Больше салтыковский воин копченой утки не едал. Для решительного объяснения Аня вышла к нему на улицу в "старомодном ветхом шушуне". Она прихватила с собой старый чемодан со всеми нарядами бывшего постояльца. Произошла тяжелая сцена. Аня без обиняков сказала ему, что любит Сашу. Он с не меньшей прямотой сказал, что любит ее. Аня, узнавшая наконец, что такое любовь, поняла, как ему сейчас плохо, и расплакалась от жалости. И он тоже расплакался, чего с ним на трезвую голову никогда не бывало. Потом он признался мне, что в этом потоке слез посчитал дело свое выигранным и был потрясен, когда, отплакавшись и высморкав нос, Аня железным голосом сказала, чтобы он не смел приходить. Дав от ворот поворот этому кавалеру, наша влюбчивая, легкомысленная Аня навсегда вошла в тот образ верной, преданной жены, от которого никогда не отдалялась, что бы ни вытворял муж. Впрочем, женой Саши ей еще предстояло стать.

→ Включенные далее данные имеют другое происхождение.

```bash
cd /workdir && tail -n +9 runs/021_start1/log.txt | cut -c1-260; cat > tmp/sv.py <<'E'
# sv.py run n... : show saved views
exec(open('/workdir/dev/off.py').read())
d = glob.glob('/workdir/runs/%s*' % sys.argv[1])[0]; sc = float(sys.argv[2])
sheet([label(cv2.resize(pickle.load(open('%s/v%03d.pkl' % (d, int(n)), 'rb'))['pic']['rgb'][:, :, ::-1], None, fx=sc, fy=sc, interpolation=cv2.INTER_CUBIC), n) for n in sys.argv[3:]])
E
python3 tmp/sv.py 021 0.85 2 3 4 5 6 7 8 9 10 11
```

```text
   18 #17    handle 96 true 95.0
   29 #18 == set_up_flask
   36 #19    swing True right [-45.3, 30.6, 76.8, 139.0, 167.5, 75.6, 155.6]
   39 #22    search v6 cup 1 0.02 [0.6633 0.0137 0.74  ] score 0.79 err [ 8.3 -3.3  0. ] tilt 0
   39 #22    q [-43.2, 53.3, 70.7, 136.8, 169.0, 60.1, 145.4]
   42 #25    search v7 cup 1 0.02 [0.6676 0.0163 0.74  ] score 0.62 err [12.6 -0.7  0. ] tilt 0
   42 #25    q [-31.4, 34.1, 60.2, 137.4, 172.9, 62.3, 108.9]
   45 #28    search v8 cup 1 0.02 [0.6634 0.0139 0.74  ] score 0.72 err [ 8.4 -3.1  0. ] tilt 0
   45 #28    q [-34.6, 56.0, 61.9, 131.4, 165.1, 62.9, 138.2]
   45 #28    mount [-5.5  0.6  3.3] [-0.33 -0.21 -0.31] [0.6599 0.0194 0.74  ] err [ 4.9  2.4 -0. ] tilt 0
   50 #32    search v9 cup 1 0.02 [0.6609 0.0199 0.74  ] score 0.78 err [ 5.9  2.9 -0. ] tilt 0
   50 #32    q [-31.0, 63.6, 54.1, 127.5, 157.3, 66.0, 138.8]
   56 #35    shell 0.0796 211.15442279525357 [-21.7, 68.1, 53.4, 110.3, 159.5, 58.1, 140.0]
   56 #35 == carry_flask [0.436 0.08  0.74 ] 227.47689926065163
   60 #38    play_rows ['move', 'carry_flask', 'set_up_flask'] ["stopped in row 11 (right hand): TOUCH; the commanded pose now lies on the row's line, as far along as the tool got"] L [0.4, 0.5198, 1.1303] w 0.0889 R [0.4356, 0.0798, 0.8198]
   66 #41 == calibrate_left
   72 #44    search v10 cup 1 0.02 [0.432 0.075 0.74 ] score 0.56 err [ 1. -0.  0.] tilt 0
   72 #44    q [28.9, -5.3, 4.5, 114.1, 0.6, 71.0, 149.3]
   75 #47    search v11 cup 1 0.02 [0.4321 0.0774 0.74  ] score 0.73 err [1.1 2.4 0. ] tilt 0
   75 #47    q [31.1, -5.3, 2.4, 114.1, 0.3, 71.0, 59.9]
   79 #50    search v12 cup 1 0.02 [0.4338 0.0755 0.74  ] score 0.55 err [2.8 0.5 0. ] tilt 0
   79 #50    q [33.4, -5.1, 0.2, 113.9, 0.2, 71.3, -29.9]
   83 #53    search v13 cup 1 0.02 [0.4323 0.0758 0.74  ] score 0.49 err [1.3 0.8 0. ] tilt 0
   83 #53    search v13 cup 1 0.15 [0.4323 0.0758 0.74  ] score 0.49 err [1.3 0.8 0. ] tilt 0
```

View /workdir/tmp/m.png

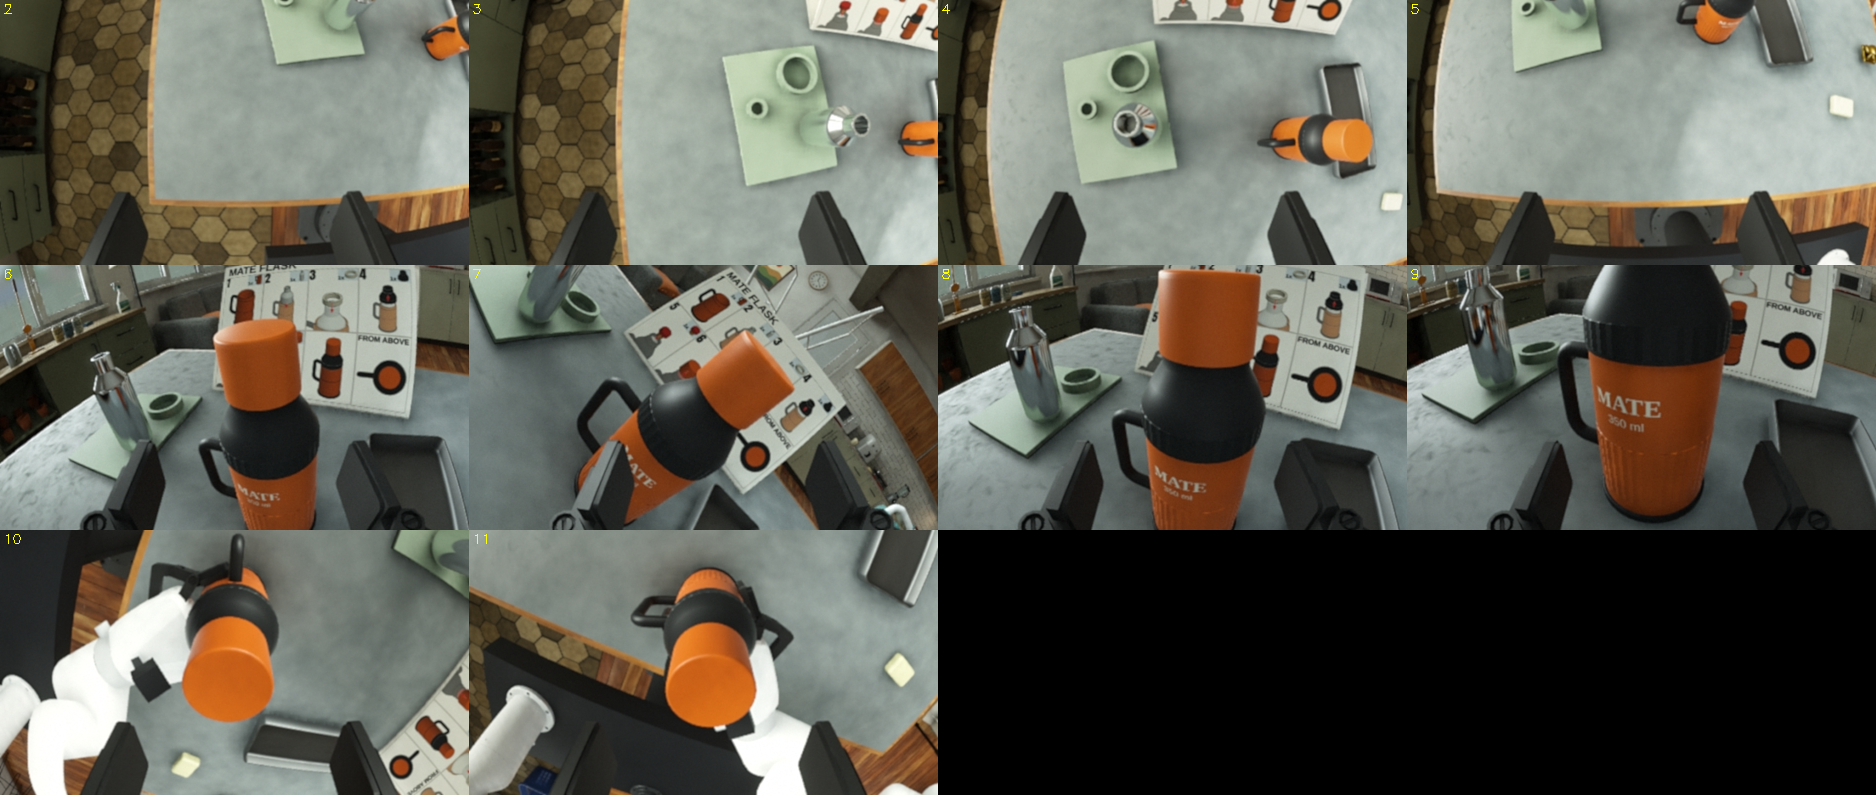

А человек в обмотках снова оказался в комендатуре в тот роковой день, его взял патруль за подозрительно красное лицо, мокрые глаза и отсутствие противогаза.

Весной сорок пятого года решено было отпраздновать мой день рождения: как-никак четверть века жизни и пять лет окололитературной деятельности. Война стремительно шла к победе, настроение было повышенное, и мы назвали полный дом народа.

До этого я находился в долгой фронтовой командировке и ничего не знал о происшедших событиях. Меня поторопились проинформировать. Человек в обмотках был патетичен: у него разбито сердце, он никого так не любил, как Аню, и ни одна женщина не сможет заменить ее. Саша сказал просто: "Ты знаешь, мы теперь с Нюшкой". Так впервые прозвучало новое имя Ани, которое не легло мне на язык..

Аня сияла, сверкала, лучилась глазами, улыбкой, даже кожей, источавшей какой-то матовый свет, и не нужно было никаких приданий. Я сказал:

- "Ни о чем не нужно говорить, ничему не следует учить…"

- "И печальна так и хороша темная звериная душа", - подхватила Аня. - У меня сейчас звериная душа. Я забыла все, чем жила, всех, с кем жила, словно и не было никакой жизни. А может, ее и правда не было?

Меня испугало ее счастье, такое откровенное, распахнутое, ничем не защищенное. Боги не любят, когда смертные становятся слишком беспечны, слишком доверяют судьбе.

Потом человек в обмотках увел Аню на кухню - для последнего объяснения. Тертый калач в какой-то необъяснимой слепоте ни за что не хотел признать очевидное. Он был эгоцентриком до мозга костей, ужасно жалел себя и не мог поверить, что Аня не разделяет этой жалости. Он надеялся на ее доброту, слабость перед чужой болью, согласен был и на брезгливую подачку: ей невыносимо станет видеть его перемазанную горем рожу, и она махнет рукой на Сашу. Гордостью, мужским самолюбием тут не пахло. Любовь сделала мягкую, податливую Аню железной. Из кухни он вышел с красными полубезумными глазами и весь долгий праздник пытался испортить людям настроение своим неопрятным страданием. Мне вспомнился платоновский инженер, который был так несчастен в любви, что пришлось его уничтожить, потому что люди не могли больше видеть таких мук. Здесь собрался народ повыносливей. Все же, когда он отбыл то ли в Салтыковку, то ли в комендатуру, по меньшей мере трое почувствовали облегчение: Аня, Саша и я как хозяин дома.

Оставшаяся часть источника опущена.